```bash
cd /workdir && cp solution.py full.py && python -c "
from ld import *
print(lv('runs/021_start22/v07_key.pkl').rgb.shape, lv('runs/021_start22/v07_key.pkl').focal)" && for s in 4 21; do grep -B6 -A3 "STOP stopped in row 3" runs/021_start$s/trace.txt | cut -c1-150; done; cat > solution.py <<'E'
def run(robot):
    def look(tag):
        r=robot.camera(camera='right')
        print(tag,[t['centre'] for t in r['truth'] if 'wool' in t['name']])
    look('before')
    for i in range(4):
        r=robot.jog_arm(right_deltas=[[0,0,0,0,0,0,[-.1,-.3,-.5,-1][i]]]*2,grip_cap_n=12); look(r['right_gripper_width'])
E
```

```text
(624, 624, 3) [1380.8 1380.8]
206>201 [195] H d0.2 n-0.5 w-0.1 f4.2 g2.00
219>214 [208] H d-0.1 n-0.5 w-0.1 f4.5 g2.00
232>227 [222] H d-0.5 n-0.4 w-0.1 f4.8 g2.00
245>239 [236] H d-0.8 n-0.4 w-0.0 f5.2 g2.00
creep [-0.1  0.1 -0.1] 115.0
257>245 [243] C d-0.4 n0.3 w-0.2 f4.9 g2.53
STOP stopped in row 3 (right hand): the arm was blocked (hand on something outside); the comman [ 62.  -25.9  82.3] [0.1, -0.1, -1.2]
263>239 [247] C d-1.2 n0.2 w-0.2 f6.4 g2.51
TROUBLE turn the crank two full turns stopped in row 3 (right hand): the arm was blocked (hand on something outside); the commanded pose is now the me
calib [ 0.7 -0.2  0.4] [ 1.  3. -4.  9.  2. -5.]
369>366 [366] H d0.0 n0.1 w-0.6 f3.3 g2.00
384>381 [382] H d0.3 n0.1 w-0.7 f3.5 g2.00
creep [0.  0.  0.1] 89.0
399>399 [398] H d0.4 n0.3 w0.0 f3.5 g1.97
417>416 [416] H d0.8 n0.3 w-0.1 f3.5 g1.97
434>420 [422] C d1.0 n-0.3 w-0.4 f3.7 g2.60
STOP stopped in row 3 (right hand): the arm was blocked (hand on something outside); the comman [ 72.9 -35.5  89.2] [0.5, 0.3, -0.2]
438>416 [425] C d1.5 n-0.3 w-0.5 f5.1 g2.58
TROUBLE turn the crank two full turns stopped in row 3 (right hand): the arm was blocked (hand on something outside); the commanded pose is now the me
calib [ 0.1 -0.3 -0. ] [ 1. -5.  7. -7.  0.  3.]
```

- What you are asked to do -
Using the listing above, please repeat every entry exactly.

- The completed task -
```bash
cd /workdir && cp solution.py full.py && python -c "
from ld import *
print(lv('runs/021_start22/v07_key.pkl').rgb.shape, lv('runs/021_start22/v07_key.pkl').focal)" && for s in 4 21; do grep -B6 -A3 "STOP stopped in row 3" runs/021_start$s/trace.txt | cut -c1-150; done; cat > solution.py <<'E'
def run(robot):
    def look(tag):
        r=robot.camera(camera='right')
        print(tag,[t['centre'] for t in r['truth'] if 'wool' in t['name']])
    look('before')
    for i in range(4):
        r=robot.jog_arm(right_deltas=[[0,0,0,0,0,0,[-.1,-.3,-.5,-1][i]]]*2,grip_cap_n=12); look(r['right_gripper_width'])
E
```

```text
(624, 624, 3) [1380.8 1380.8]
206>201 [195] H d0.2 n-0.5 w-0.1 f4.2 g2.00
219>214 [208] H d-0.1 n-0.5 w-0.1 f4.5 g2.00
232>227 [222] H d-0.5 n-0.4 w-0.1 f4.8 g2.00
245>239 [236] H d-0.8 n-0.4 w-0.0 f5.2 g2.00
creep [-0.1  0.1 -0.1] 115.0
257>245 [243] C d-0.4 n0.3 w-0.2 f4.9 g2.53
STOP stopped in row 3 (right hand): the arm was blocked (hand on something outside); the comman [ 62.  -25.9  82.3] [0.1, -0.1, -1.2]
263>239 [247] C d-1.2 n0.2 w-0.2 f6.4 g2.51
TROUBLE turn the crank two full turns stopped in row 3 (right hand): the arm was blocked (hand on something outside); the commanded pose is now the me
calib [ 0.7 -0.2  0.4] [ 1.  3. -4.  9.  2. -5.]
369>366 [366] H d0.0 n0.1 w-0.6 f3.3 g2.00
384>381 [382] H d0.3 n0.1 w-0.7 f3.5 g2.00
creep [0.  0.  0.1] 89.0
399>399 [398] H d0.4 n0.3 w0.0 f3.5 g1.97
417>416 [416] H d0.8 n0.3 w-0.1 f3.5 g1.97
434>420 [422] C d1.0 n-0.3 w-0.4 f3.7 g2.60
STOP stopped in row 3 (right hand): the arm was blocked (hand on something outside); the comman [ 72.9 -35.5  89.2] [0.5, 0.3, -0.2]
438>416 [425] C d1.5 n-0.3 w-0.5 f5.1 g2.58
TROUBLE turn the crank two full turns stopped in row 3 (right hand): the arm was blocked (hand on something outside); the commanded pose is now the me
calib [ 0.1 -0.3 -0. ] [ 1. -5.  7. -7.  0.  3.]
```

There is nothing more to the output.